Friday, November 23, 2012

Poetry Friday: Pablo Neruda and Coldplay, Together at Last

I like to read and write Odes around Thanksgiving (here's last year's), so for today, the day after Thanksgiving:


Ode to Laziness
by Pablo Neruda
translated by W.S. Merwin

Yesterday it seemed
the ode wouldn't leave the ground.
It was time, it should
at least show a green leaf.
I scratched the earth, 'Get up,
sister ode
- I said to her -
I've promised you,
don't be afraid of me,
I'm not going to chew you up,
ode with four leaves,
ode for four hands,
you'll take tea with me.
Rise,
I'll crown you among the odes,
we'll go out along the shore
of the sea, on a bicycle.'
No use.

Then
high up in the pines
laziness
appeared naked,
I got up in a daze,
half asleep,
on the sand I found
little broken fragments
of oceanic substances,
wood, seaweed, shells,
feathers of sea birds.
I looked for yellow
agates but found none.

The sea
filled the spaces,
wearing away towers,
invading
the coasts of my homeland,
pushing forward
successive catastrophes of foam,
Alone on the sand
a ray opened
a ring of petals.
I saw the silvered petrels
pass, and like black crosses
the cormorants
nailed to the rocks.
I set free
a bee dying in a spider's web,
I put a little stone
in my pocket,
it was smooth, very smooth,
like a bird's egg,
meanwhile on the coast
all afternoon
the sunlight and cloud wrestled.
Sometimes
the cloud was filled
with light
like a topaz,
other times a moist
ray of sunlight fell,
and yellow drops fell after it.

At night
thinking of the duties of my
fugitive ode,
I took off my shoes by the fire,
poured the sand out of them
and almost at once fell
sound asleep.

Somehow the combination of the ocean and yellow and the fugitive ode and the somewhat melancholy mood that is on me today made me think of this song.  I wonder if Coldplay and Pablo Neruda have been combined before.

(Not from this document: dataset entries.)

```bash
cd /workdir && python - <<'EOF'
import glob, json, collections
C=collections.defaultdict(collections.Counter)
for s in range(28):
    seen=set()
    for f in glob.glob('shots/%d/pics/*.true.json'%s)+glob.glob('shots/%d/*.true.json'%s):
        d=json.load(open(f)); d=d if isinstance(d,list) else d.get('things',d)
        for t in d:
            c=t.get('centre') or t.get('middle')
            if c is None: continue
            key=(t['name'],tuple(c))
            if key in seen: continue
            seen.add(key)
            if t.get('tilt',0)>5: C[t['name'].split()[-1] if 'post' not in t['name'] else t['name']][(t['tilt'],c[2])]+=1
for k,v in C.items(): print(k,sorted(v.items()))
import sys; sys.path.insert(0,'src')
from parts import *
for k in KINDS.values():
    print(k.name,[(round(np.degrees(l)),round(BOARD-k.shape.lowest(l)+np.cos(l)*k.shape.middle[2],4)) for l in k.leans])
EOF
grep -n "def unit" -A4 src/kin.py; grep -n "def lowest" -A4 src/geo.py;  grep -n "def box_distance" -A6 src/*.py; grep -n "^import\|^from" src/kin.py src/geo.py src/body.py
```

Here's today's Poetry Friday roundup.

8 comments:

Linda B said...

It's interesting to see that you think the Neruda words might be melancholy, but when I read & re-read, I feel I am slightly on the other side with the poet being more tongue-in-cheek, no matter what happens. It's a quiet poem isn't it? Thanks Ruth.

GatheringBooks said...

Now that's a first! Neruda and Coldplay! Who would've thought? I love it! :) Reading a Neruda ode always makes my heart skip a beat.

Ruth said...

Linda, it was the Coldplay song that struck me as melancholy. :-)

Mary Lee said...

I did take your advice for the rest of the day yesterday, and it felt GREAT! However, as soon as I zip back through the roundup with comments, I will start grading that pile of pre-assessements!!

Liz Steinglass said...

'Get up,
sister ode
- I said to her -

I love the closeness here, combined with the recalcitrance.

You have intrigued me. I will be looking at odes next too.

Happy holidays,
Liz

Tabatha said...

I was going to paste the same lines Liz did -- love cajoling the ode a little ;-) Thanks for the song, too, Ruth.

Diane Mayr said...

A winning combination, Ruth!

Author Amok said...

Hi, Ruth. There are so many wonderful images in this poem. I love telling elementary schoolers that Neruda wrote and ode to laziness, but it's not at all the poem you'd expect from the title. LOVE Coldplay.